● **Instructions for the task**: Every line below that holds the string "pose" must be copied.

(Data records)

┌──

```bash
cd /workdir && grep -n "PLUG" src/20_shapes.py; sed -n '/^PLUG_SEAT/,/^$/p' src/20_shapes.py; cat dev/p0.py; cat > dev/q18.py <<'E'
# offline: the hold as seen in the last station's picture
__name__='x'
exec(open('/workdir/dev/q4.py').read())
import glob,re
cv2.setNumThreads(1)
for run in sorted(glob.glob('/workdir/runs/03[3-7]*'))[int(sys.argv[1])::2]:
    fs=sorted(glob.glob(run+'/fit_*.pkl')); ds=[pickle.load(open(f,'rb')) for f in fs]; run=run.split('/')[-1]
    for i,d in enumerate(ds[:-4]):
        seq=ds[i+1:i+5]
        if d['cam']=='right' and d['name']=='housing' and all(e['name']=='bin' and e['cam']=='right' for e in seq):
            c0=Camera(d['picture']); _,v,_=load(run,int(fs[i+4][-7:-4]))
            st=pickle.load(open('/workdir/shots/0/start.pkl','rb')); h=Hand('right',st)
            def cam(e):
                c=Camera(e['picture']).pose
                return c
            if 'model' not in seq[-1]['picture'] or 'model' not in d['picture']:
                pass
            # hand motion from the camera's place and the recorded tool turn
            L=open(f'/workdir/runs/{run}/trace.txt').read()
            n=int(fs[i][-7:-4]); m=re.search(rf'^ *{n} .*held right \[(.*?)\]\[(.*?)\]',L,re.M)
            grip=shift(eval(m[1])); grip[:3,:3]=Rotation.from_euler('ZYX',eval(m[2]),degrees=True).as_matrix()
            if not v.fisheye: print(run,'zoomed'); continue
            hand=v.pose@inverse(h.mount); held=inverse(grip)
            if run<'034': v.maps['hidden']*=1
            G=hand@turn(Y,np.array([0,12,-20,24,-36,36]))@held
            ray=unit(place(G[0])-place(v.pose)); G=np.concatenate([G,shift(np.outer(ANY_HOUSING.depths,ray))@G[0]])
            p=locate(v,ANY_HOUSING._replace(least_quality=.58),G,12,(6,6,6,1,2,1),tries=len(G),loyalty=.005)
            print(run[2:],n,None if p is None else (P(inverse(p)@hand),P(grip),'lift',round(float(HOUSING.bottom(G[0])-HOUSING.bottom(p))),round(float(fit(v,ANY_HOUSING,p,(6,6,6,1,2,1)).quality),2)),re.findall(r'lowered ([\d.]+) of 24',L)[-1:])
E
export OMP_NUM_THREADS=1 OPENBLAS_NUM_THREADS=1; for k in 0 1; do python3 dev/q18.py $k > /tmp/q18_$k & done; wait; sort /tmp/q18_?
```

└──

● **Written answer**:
                c=Camera(e['picture']).pose
            hand=v.pose@inverse(h.mount); held=inverse(grip)
            ray=unit(place(G[0])-place(v.pose)); G=np.concatenate([G,shift(np.outer(ANY_HOUSING.depths,ray))@G[0]])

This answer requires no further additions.